How to spot a dodgy mortgage broker

How to spot a dodgy mortgage broker 5184 3456 Float Mortgages

And find your fairy godbroker. 

When you’re shopping around for a mortgage, do you know who wants to find you the best deal? Mortgage brokers. They want to find you the most affordable mortgage with the best terms for your lifestyle.

Whether it’s your first or third, buying a new home is a massive financial commitment, one that comes with a lot of banking jargon and paperwork. 

Working with a mortgage broker can help make all that easy, but how do you know you’ve chosen the right one to partner with? A great mortgage broker will be like your fairy godmother. A not-so-good one, more like an evil stepsister. 

A broker is there to hunt the mortgage market for the best deals, while saving time on forms. They advise on everything there is to know about taking out a mortgage and the house-buying process, as well as KiwiSaver withdrawals and grants. They should also be knowledgeable about each lender, their criteria, and give great advice on which one will suit different financial situations. So that’s what they should be doing.

We’ve put together a list of the top five things mortgage brokers shouldn’t be doing if they know their stuff. This means you can make an informed decision about which broker is right for you.

They give commission back to the bank

To get a deal across the line, some mortgage brokers will hand some of their hard-earned commission back to the bank. While this may seem awesome in the short-term, it’s a sign your mortgage broker isn’t offering sound advice and is potentially compromising your long-term position. A great mortgage broker shouldn’t need to do it – their skill in brokering deals should be enough.

They pay for referrals 

Interest rates change, and the housing market in NZ is uncertain at the moment. Do you lock in five-year fixed term, or go for a floating rate? A mortgage broker has one job: to find you the best deal. Brokers know who offers what deals right now, and can predict interest rate changes, OCR increases and what the housing market is going to do. 

This one’s really a no-brainer. Good relationships are built on trust and rapport from hard work and great communication skills. 

Great mortgage brokers shouldn’t have to pay for referrals. If they’re good at what they do, there should never be any need for money to exchange hands.  

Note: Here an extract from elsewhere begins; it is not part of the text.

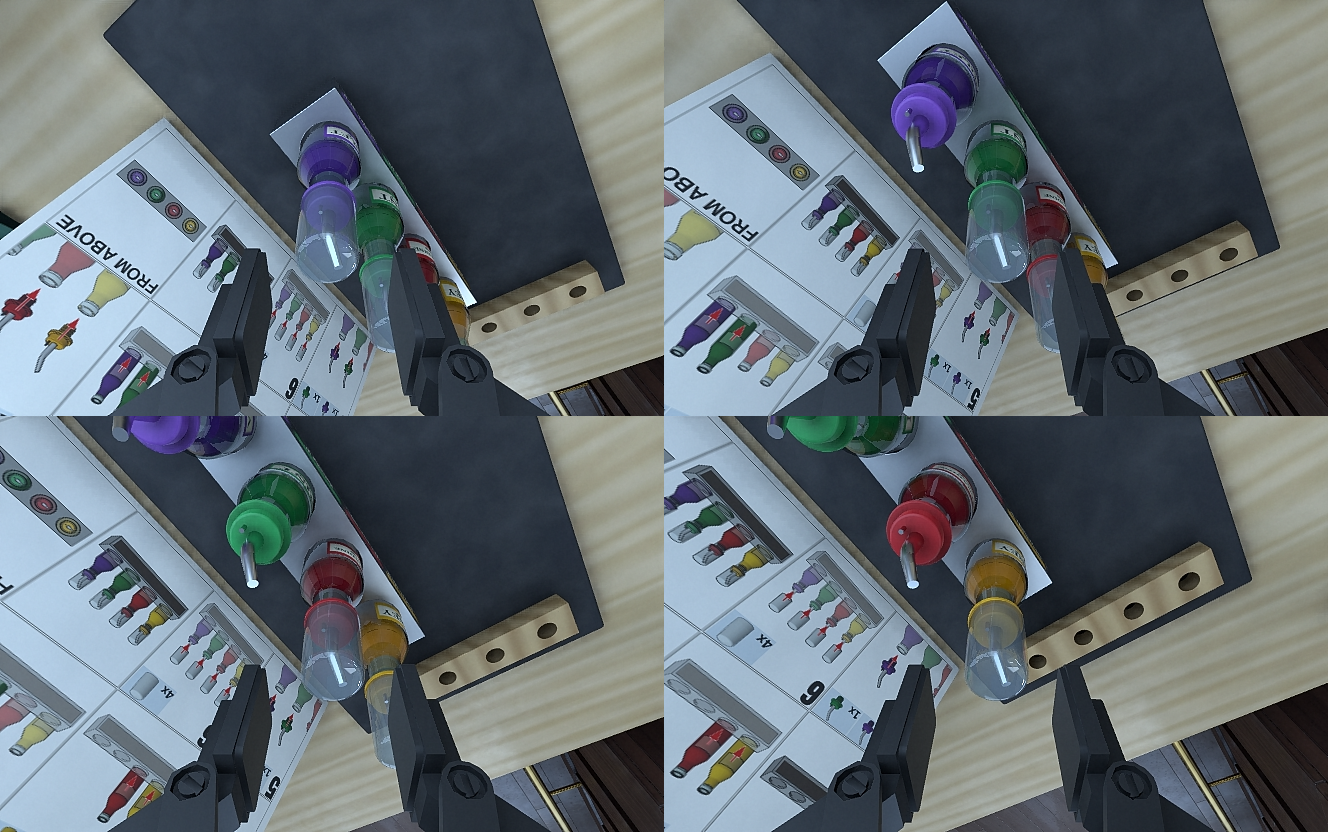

They always want you to move banks

If you’ve recently made the shift to self-employment – less than 12 months – consider approaching a non-bank lender. Several non-bank lenders offer more flexibility in the way they assess income. A low-doc (low-documentation) home loan might only need six months’ worth of bank statements rather than a bank’s two-year policy. These lenders may require less documentation, but the trade-off is that you’ll pay slightly higher interest rates and fees. They’re a good way to get into a home, until you have enough financial history to approach the banks. A mortgage broker will be able to advise you on which non-lenders will suit you best.

Great mortgage brokers think and play the long-term game. When it comes to re-fixing a mortgage, one big red flag is a broker who always wants to move banks.

If a broker suggests moving banks, double check how much money they’re due to make from the shift – usually it’s between $4-$5,000 – because it’s a pretty good sign they’re chasing commission rather than the right deal for you. Whereas to re-fix your mortgage with your current bank, the commission for a broker is $150. 

That’s not to say shifting banks might not be a smart move. But any move should benefit you and your financial situation in the long run, not your broker.

They’re cagey about commission 

Another good sign a mortgage broker is advising you based on what’s right for you is how transparent they are with how much commission they’re entitled too from each lender.

Different lenders have different commission rates. When a broker advises you on your home loan options, they should also tell you how much commission they are expecting to get with each deal. This helps you judge whether your broker is steering you towards one bank over another because it’ll win them more money.  

Our advisors and brokers don’t earn commission. They get paid a salary, which is an unusual way of working. It means our brokers are never chasing commissions – instead their priority is always finding you the best deal.

They hand you over to team members with no financial experience

With experience comes connections, expertise and information, so it’s important that everyone involved in your deal has experience in the banking and financial industry. After all, their job is to help you with one of the biggest financial decisions you’ll ever make. Many brokers will hand you over to support staff to process paperwork – while that may seem efficient, it can lead to things being missed. They simply won’t have the experience to spot opportunities or issues on your behalf. 

Your wish, granted

Whether you’re self-employed or not, having a decent deposit will always make applying for a mortgage less challenging. The more deposit you can save, the less risky the banks will consider you, and the less weight they’ll put on your income. A deposit of at least 20% is good, but having more is ideal.

Our focus is and will always be on finding you the best home loan deal. 

Alongside our extensive financial experience, we’re transparent about how our team is paid, we work hard for our referrals and we take no shortcuts.